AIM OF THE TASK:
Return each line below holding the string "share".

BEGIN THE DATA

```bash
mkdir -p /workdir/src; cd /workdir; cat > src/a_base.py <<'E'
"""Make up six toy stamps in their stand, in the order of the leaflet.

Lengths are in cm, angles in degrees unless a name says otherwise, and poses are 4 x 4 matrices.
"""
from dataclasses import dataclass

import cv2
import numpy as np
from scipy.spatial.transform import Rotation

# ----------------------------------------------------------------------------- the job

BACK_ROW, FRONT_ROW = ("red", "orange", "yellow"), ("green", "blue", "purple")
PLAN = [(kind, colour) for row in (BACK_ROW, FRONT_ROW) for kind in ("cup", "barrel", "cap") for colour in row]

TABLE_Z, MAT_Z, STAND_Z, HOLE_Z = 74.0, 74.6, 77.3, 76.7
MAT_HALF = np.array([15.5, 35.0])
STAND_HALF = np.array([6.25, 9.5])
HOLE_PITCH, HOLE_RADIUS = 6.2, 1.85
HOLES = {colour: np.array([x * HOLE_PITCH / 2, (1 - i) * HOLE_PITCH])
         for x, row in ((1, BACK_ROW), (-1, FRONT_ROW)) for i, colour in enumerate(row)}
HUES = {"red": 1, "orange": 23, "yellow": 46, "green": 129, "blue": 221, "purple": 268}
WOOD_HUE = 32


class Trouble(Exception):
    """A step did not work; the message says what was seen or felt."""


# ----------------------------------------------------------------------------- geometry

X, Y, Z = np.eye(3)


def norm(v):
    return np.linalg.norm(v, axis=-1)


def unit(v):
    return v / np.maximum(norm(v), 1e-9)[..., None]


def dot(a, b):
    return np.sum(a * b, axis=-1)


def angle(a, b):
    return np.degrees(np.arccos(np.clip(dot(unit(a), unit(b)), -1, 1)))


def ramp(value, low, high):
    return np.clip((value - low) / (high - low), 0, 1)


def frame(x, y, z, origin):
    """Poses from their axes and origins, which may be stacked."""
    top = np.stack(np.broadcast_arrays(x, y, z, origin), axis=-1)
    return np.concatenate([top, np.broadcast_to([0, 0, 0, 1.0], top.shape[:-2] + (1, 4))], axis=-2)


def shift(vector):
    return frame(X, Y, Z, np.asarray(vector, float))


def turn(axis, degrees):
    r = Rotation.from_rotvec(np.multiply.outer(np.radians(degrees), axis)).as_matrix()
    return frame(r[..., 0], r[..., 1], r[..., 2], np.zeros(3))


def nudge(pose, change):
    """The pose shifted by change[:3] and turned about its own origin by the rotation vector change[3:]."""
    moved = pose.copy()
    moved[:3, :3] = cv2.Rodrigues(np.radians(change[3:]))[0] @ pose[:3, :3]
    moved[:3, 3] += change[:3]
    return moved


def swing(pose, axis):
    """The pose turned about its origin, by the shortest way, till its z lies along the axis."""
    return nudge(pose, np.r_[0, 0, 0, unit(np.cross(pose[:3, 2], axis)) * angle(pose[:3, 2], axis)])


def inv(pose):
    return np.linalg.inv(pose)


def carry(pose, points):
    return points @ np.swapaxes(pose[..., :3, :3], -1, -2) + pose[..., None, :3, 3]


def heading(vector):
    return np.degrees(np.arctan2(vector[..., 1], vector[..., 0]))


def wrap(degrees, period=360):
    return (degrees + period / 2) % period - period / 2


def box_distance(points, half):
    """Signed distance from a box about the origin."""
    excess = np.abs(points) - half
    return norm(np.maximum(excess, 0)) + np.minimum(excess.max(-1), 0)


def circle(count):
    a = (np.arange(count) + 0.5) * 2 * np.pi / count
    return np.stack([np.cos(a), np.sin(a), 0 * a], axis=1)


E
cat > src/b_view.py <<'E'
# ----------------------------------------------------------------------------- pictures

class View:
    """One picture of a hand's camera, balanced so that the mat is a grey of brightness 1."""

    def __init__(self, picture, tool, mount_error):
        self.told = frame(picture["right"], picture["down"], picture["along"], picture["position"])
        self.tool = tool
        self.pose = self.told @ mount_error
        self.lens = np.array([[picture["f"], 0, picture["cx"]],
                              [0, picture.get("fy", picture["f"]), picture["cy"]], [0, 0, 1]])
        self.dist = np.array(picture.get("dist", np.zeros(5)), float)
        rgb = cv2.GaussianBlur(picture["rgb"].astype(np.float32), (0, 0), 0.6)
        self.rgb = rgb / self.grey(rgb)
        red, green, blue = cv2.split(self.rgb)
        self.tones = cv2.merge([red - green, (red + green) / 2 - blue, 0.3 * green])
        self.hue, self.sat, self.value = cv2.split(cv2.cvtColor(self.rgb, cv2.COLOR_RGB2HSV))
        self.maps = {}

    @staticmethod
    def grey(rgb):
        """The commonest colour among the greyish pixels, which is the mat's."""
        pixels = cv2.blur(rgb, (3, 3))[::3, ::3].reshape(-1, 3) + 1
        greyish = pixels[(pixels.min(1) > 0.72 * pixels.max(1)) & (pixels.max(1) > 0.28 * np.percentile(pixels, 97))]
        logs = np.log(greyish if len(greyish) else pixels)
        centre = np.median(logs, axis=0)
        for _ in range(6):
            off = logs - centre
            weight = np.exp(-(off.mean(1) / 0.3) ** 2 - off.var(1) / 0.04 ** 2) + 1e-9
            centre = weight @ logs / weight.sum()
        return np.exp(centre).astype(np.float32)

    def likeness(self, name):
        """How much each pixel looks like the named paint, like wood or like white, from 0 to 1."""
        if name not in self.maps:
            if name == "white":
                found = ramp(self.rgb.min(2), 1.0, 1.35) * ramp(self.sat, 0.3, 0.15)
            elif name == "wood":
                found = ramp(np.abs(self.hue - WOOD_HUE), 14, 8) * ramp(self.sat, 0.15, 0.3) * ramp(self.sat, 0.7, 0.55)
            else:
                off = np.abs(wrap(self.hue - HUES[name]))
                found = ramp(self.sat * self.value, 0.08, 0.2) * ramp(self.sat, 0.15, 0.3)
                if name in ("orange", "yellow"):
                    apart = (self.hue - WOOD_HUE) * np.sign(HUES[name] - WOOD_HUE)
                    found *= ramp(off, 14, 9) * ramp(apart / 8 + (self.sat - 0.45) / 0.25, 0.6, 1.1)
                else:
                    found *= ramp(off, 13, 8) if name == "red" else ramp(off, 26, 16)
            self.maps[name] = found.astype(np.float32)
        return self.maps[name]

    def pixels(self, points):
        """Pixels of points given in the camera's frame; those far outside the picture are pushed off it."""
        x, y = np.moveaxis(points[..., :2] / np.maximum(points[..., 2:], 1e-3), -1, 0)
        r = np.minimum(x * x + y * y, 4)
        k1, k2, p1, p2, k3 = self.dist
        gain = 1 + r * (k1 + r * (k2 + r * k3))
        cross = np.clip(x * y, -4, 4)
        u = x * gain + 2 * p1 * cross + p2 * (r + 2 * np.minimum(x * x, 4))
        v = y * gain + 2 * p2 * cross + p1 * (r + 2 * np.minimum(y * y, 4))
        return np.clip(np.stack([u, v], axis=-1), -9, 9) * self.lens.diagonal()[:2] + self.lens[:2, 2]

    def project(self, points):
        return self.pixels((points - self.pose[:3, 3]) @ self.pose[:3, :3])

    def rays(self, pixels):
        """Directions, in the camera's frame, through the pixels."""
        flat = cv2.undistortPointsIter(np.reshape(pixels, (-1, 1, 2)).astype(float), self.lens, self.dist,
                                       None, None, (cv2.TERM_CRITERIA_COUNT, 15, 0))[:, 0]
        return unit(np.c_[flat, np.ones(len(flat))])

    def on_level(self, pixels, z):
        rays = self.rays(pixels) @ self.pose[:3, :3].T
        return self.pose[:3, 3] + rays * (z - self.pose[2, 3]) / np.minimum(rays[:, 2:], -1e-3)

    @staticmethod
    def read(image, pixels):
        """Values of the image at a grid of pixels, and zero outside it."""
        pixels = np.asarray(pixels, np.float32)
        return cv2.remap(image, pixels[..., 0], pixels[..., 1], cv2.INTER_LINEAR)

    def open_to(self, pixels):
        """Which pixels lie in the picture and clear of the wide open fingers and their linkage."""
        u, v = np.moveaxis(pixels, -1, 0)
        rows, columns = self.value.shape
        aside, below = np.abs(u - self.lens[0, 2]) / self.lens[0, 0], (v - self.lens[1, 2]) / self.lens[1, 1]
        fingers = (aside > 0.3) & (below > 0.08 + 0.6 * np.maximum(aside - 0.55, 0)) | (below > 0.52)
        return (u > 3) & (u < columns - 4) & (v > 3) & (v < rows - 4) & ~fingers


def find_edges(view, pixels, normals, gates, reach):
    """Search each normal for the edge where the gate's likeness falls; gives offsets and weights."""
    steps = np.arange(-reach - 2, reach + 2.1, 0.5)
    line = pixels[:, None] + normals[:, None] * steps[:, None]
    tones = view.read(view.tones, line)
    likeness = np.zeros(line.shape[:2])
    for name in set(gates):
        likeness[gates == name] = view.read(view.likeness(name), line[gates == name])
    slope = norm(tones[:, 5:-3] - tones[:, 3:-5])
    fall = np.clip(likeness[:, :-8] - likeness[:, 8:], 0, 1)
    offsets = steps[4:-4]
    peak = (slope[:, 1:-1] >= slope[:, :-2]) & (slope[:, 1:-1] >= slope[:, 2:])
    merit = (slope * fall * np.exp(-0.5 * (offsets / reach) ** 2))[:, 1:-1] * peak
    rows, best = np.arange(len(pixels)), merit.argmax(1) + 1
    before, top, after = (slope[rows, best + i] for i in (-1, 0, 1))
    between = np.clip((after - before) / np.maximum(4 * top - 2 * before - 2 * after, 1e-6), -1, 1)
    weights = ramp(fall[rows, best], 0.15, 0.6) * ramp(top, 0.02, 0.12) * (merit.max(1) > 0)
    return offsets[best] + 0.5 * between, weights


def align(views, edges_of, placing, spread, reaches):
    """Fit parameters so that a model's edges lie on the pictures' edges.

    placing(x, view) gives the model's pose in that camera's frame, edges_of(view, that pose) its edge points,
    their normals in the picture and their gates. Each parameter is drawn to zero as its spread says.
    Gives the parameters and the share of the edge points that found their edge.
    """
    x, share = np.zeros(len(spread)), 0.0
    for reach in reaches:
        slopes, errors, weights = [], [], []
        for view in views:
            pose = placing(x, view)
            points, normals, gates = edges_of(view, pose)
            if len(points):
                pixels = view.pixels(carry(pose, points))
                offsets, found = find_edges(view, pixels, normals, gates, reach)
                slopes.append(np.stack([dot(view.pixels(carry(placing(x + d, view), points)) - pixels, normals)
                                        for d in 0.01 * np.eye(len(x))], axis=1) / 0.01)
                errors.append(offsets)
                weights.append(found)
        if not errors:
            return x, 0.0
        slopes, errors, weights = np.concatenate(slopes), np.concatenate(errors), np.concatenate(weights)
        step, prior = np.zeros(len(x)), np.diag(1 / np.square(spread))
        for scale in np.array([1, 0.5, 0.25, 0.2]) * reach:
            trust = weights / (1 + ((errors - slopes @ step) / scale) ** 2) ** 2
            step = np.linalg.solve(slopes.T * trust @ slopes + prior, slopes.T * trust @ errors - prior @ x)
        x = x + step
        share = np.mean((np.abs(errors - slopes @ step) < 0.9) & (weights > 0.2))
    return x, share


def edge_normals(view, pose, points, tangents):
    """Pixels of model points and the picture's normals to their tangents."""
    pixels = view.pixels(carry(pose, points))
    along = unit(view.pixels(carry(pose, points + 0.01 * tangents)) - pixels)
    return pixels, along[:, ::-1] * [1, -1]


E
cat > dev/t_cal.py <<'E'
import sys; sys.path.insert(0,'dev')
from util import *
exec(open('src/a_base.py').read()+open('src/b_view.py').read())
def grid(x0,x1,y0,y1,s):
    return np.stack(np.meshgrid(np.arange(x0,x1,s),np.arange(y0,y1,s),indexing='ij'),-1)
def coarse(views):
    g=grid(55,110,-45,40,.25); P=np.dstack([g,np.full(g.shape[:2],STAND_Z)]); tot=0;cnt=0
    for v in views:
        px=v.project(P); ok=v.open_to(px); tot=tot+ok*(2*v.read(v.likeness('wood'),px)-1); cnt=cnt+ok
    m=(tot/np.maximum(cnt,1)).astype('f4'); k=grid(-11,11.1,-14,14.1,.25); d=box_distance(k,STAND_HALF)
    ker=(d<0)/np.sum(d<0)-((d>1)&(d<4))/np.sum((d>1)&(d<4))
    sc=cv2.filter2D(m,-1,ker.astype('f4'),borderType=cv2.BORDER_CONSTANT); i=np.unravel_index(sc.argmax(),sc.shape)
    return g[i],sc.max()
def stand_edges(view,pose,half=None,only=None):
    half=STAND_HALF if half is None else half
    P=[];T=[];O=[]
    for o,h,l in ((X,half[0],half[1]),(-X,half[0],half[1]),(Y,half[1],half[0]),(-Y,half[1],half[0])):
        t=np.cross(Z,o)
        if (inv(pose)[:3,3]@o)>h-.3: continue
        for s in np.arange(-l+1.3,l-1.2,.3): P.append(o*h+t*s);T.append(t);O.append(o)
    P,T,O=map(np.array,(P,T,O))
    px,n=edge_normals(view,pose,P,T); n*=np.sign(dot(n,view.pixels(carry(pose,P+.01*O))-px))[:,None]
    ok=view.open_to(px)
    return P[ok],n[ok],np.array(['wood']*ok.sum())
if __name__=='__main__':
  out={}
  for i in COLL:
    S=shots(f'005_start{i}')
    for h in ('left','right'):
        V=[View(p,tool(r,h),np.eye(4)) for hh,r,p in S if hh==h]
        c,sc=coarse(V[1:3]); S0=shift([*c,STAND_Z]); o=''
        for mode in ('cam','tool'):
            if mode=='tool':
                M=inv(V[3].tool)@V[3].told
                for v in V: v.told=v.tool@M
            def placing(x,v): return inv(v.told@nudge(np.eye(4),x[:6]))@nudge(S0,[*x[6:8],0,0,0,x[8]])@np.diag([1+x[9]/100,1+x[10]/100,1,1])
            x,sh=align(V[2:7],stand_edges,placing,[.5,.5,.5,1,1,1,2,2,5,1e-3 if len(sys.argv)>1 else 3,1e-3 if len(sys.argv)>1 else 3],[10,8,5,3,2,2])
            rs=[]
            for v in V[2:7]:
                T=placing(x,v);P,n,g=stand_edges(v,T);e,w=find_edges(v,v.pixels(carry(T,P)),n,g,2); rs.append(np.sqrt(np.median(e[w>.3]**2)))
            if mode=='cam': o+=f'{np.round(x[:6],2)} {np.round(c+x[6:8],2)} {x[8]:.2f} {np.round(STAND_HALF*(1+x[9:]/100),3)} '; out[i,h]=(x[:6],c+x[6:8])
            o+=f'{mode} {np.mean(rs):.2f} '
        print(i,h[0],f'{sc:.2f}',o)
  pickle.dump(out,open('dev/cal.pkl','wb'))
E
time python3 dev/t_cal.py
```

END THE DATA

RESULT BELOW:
    Gives the parameters and the share of the edge points that found their edge.
    x, share = np.zeros(len(spread)), 0.0
        share = np.mean((np.abs(errors - slopes @ step) < 0.9) & (weights > 0.2))
    return x, share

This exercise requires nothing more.